Loss of TBK1 Kinase Function Improves Disease Outcome in Pancreatic Cancer and Metabolic Syndrome

Aberrant expression and activity of TANK binding kinase 1 (TBK1) has been observed in numerous diseases. Here I've identified novel functions for TBK1 in pancreatic ductal adenocarcinoma (PDA) and in metabolic syndrome that promote disease progression. Activating mutations in KRAS are present in 90% of human PDA cases; yet direct pharmacological inhibition of K-RAS remains a challenge, indicating a need for effective therapies. Higher levels of TBK1 mRNA, a critical downstream mediator of oncogenic K-RAS in lung cancer, correlate with poorer outcome in PDA patients. Given these observations, I hypothesized that TBK1 is also an effector of K-RAS in PDA. KRAS mutant PDA cell lines are selectively sensitive to small molecule inhibition of TBK1. In K-RAS-driven genetic mouse models of PDA, Tbk1 supports spontaneous pancreatic tumor growth as evidenced by smaller tumors and fewer metastases in Tbk1 mutant PDA mice relative to normal PDA mice. Additionally, Tbk1 mutant tumors are more epithelial; an observation consistent with the reduced migratory phenotype of Tbk1 mutant tumor cell lines and lack of detectable metastases in Tbk1 mutant PDA animals.
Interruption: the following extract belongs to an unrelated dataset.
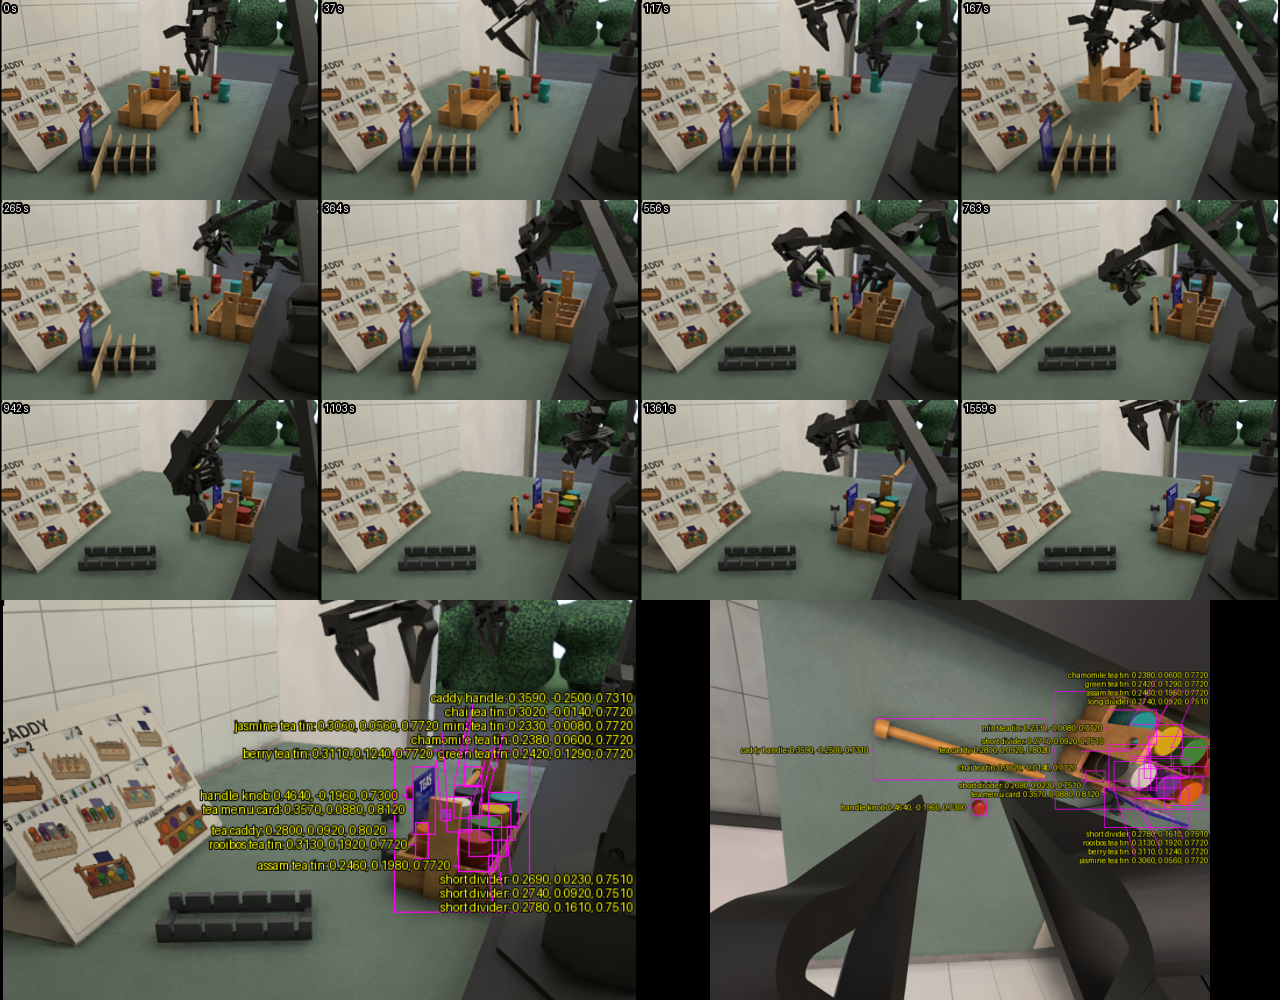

Mechanistic studies indicate that TBK1 is central to Axl-driven EMT and is activated with RAS in response to Axl stimulation in PDA cell lines. The latter part of this thesis is focused on the contribution of TBK1 to mice with metabolic disorder. TBK1 is implicated in the regulation of metabolism through studies with amlexanox, an inhibitor of IκB kinase (IKK)-related kinases. Amlexanox induced weight loss, reduced fatty liver and insulin resistance in high fat diet (HFD) fed mice and has now progressed into clinical testing for the treatment and prevention of obesity and type 2 diabetes. However, since amlexanox is a dual IKKε/TBK1 inhibitor, the specific contribution of TBK1 is unclear. To distinguish metabolic functions unique to TBK1, I examined the metabolic profile of global Tbk1 mutant mice challenged with HFD and investigated potential mechanisms for the improved metabolic phenotype. I report that systemic loss of TBK1 kinase function has a protective effect on metabolic readouts in HFD-fed mice, which is mediated by loss of an inhibitory interaction between TBK1 and the insulin receptor.